Quel est en effet l’intérêt d’avoir un marché du travail flexible s’il ne sert qu’à accélérer le
rétablissement de la productivité / profitabilité des entreprises, sans que ces dernières n’investissent
par la suite et donc créent des emplois ? Une flexibilité du marché de l’emploi asymétrique entraîne
des effets de cliquet si, comme on l’observe, les profits ne font pas l’investissement.
La question à se poser à ce stade est de savoir si la permanence du chômage s’explique par l’excès
de flexibilité ou si, au contraire, elle ne reflète que des paramètres structurels qui ne doivent pas
remettre en cause le dogme.
Confusion entre chômage structurel et chômage de long terme
Avant de rechercher les causes d’une possible hausse du taux de chômage structurel, encore faut-il
prouver son existence. Le consensus est introuvable sur cette question, du fait en particulier de la
confusion fréquente entre le chômage structurel et le chômage de long terme.
Ce dernier a considérablement augmenté après la Grande récession amorcée en 2008, mais le débat
fait rage pour savoir si son augmentation provient d'une dérive haussière du chômage structurel
(également nommé "naturel"), d'une insuffisance de la demande - comme le répète la Réserve
fédérale -, ou encore, point trop souvent oublié, d'une extension de la période d’ajustement et de
transition après les chocs qui ont affecté l’économie.
S'il ne fait aucun doute que la demande est insuffisante, la distinction entre chômage de long terme et
structurel est stérile et nuisible : comme l’a encore récemment rappelé la Réserve fédérale, le taux de
chômage structurel est en partie conjoncturel.

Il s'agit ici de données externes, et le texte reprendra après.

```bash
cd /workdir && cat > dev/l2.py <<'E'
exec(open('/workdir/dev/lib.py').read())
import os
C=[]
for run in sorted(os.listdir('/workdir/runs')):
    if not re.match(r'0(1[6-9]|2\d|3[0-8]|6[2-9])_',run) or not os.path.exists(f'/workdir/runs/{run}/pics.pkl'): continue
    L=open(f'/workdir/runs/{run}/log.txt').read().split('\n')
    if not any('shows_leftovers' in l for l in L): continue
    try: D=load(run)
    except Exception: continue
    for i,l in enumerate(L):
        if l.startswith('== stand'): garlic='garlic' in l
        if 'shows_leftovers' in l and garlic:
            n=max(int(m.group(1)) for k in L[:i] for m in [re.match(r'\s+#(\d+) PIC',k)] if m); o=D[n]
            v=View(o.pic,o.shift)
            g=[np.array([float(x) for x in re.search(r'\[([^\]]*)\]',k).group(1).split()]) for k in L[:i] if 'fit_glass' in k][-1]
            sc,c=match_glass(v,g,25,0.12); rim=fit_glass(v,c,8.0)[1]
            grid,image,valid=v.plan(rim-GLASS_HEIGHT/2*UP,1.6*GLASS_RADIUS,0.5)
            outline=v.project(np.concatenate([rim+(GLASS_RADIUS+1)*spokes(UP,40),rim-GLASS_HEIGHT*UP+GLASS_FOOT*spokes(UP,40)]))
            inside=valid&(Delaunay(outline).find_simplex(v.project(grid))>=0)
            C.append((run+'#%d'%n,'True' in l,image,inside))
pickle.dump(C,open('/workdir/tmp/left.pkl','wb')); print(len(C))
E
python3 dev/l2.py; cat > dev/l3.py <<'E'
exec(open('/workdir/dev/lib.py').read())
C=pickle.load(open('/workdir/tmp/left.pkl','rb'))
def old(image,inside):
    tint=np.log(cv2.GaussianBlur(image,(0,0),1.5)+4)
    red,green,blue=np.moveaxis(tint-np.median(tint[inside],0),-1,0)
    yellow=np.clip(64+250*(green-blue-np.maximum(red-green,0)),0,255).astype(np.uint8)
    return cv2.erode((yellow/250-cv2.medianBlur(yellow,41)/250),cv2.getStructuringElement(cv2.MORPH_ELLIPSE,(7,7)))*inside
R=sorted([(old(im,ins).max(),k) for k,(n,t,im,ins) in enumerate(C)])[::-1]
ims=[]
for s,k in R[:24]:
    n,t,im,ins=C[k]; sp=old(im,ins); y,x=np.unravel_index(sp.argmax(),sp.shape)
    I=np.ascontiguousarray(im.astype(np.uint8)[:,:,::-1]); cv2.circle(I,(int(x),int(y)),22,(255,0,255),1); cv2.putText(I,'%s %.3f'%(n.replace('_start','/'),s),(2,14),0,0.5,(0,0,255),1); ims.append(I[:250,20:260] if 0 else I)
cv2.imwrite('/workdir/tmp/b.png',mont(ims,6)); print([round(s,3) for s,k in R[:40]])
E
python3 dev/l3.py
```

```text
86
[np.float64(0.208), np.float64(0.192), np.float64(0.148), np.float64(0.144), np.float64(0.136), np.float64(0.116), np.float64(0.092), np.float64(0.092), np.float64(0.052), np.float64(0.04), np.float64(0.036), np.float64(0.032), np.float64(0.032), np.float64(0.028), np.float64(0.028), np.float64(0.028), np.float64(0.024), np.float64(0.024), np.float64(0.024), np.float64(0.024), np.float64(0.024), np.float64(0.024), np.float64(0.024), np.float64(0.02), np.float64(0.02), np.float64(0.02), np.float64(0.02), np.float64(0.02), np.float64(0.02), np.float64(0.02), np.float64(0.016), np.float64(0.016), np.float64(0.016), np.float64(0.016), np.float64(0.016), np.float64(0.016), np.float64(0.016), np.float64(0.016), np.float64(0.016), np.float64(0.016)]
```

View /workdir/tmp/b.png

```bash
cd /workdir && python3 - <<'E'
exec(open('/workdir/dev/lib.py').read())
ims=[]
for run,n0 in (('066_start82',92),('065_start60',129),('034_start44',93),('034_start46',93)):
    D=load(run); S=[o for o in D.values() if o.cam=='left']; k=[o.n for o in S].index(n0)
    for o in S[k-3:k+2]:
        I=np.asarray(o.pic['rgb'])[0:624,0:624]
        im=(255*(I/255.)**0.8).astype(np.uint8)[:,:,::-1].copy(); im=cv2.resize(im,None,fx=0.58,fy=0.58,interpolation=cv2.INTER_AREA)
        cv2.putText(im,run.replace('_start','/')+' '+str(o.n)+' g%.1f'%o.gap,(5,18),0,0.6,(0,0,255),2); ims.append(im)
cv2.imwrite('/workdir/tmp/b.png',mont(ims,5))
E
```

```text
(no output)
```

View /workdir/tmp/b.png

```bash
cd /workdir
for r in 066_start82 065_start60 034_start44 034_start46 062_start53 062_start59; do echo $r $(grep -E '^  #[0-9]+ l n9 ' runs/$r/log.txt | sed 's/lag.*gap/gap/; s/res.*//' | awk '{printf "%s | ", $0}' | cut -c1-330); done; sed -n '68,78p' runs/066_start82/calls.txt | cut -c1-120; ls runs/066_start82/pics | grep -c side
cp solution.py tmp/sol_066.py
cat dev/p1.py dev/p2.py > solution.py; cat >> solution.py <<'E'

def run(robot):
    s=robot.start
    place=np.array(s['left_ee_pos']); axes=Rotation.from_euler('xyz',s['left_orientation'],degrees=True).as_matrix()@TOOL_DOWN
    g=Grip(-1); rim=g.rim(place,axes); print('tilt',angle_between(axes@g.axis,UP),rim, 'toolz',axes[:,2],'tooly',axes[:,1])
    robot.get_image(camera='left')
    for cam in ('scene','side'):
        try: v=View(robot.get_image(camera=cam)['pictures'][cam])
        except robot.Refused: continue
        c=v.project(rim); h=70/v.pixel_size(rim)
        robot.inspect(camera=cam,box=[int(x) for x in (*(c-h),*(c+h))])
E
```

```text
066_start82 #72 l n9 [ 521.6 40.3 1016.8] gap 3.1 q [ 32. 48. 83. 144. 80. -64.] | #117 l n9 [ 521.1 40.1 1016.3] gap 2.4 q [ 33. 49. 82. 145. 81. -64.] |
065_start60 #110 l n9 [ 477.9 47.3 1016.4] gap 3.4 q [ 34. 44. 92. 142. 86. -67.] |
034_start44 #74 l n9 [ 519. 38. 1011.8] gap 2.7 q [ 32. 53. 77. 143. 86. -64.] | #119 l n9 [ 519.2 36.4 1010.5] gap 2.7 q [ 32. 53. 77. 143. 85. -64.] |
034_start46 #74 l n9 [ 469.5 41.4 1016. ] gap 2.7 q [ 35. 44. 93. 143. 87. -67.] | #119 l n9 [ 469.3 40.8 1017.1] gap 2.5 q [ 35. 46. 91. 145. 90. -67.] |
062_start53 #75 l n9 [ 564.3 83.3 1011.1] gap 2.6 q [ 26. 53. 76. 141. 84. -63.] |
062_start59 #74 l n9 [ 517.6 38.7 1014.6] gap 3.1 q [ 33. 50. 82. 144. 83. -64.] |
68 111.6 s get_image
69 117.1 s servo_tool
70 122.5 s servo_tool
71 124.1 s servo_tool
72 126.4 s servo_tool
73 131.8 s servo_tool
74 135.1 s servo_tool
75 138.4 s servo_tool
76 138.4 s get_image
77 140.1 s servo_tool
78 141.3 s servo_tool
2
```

Les frictions géographiques ou sectorielles qui accompagnent les crises entraînent souvent une
déconnexion entre le nombre d’emplois vacants et le taux de chômage. Les mouvements de ce qu’on
appelle la courbe de Beveridge sont souvent utilisés pour jauger le chômage structurel. Pourtant,
plusieurs facteurs à l’origine de ses fluctuations récentes sont temporaires, et non structurels : par
exemple le house lock (baisse du prix des maisons qui limite la mobilité géographique), l’extension
temporaire des prestations chômage par Obama qui peut avoir réduit l’incitation à trouver du travail,
l’effondrement du secteur de la construction, l’impossibilité pour de nombreux travailleurs de trouver
un débouché dans le secteur de la santé, ou encore la crise des collectivités locales.